Additionally, the premise that “international organisations are expensive and foreign and should not stay longer than needed, local aid workers should be the first and last responders”, is also problematic.
The increasing focus on training local actors needs to be put in context of an increasingly dangerous environment that is not allowing international aid organisations to be directly present in many key conflict affected contexts.
MSF is certainly not immune to the difficulties faced by other organisations, and has been vocal and clear as an institution about the limitations it faces in Syria, Somalia and other contexts.
Not placing the discourse about empowering local staff in context of an increasingly violent operational environment, risks hiding the life threatening risks they take to carry out this assistance.
Besides, having international staff on the frontline has never been simply about expertise.

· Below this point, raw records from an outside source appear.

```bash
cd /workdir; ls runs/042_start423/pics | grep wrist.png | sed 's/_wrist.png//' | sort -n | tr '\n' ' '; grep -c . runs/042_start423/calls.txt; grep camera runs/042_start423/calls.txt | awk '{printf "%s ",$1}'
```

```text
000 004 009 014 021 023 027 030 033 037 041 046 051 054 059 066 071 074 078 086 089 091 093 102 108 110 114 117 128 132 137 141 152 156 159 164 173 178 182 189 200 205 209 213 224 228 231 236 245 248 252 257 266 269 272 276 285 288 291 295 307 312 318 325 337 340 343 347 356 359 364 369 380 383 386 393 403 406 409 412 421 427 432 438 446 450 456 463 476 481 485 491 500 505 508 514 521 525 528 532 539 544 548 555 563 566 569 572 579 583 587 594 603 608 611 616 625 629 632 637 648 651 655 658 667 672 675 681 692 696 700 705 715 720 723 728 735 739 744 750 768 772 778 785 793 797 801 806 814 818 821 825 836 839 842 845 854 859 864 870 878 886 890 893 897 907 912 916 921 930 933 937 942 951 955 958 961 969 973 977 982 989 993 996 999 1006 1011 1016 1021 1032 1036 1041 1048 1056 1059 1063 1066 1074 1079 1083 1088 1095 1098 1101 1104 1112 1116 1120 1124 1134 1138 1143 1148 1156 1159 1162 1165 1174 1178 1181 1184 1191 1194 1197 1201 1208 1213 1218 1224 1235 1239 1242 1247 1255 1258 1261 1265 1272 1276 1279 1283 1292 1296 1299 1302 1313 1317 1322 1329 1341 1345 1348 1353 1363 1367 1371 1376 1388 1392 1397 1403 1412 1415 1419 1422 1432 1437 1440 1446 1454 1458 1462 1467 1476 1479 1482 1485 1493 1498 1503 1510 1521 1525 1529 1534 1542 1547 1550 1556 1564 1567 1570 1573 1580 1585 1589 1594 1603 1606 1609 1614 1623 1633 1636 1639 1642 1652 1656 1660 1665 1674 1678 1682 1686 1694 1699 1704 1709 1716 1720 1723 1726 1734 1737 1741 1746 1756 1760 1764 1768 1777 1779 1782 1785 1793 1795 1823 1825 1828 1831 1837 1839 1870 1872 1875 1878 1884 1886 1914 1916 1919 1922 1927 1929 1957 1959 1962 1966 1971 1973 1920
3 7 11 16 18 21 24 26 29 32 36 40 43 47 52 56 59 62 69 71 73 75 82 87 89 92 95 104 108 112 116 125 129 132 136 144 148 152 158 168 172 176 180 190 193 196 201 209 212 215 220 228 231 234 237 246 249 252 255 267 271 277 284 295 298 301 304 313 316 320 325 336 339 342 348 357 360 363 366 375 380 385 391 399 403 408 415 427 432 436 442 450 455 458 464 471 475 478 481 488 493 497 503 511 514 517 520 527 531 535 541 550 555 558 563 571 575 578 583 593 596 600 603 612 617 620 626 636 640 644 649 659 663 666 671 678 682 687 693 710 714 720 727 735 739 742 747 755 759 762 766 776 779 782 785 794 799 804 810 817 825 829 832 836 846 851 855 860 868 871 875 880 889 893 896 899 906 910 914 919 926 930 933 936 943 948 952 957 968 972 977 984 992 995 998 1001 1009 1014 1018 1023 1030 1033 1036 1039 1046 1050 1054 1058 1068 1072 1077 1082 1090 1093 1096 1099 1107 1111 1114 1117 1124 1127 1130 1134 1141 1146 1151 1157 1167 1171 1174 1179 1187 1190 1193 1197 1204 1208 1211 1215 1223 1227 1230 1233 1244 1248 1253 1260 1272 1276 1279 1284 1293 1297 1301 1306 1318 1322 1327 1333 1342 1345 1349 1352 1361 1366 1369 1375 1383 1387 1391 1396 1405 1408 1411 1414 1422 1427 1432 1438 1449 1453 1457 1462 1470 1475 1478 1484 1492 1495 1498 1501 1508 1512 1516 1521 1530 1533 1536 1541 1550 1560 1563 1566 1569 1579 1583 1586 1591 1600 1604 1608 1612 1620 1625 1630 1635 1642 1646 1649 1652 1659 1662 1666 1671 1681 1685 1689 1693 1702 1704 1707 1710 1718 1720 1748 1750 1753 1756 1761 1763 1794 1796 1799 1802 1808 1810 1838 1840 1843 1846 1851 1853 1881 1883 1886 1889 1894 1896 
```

Sure, in specialised medical emergencies like Ebola international staff “parachute” into a crisis with the kind of experience and expertise that is not available locally.
However, and especially in conflict zones international staff, unlike their local colleagues, are the ones who are able to negotiate access with all actors without putting their families and friends in danger.
There is no end in sight to the Syrian conflict, and more adapted support for Syrian organisations who are the ones operational on the ground is sorely needed.
Without abandoning accountability, what this involves is an increasing flexibility from donors and aid agencies when it comes to fund dispersal; in fact, Egeland’s Norwegian Refugee Council is one of the few international organisations that are working flexibly with local Syrian actors.
What is more, an alternative must be found to the current subcontracting model with its focus on proposal writing, reporting and evaluation requirements. A genuine collaboration with local Syrian actors should prioritise real-time response to constantly changing needs in a volatile environment.
Investing in training to aid responders – for both local and international personnel- is an important initiative. However, there must be loud recognition that in one of the worst humanitarian crises the world has ever witnessed, the “local actors [already] on the frontlines” in Syria don’t really need an academy, they need cash.
Over the past three years, MSF has developed a programme of large-scale support to underground and improvised healthcare facilities in Syria.
More than 100 healthcare structures are supported both in government-held areas and in opposition-controlled zones – all locations where it is not possible for MSF teams to be physically present.
Increasingly the programme is focusing on besieged areas, where little or no international aid reaches the doctors.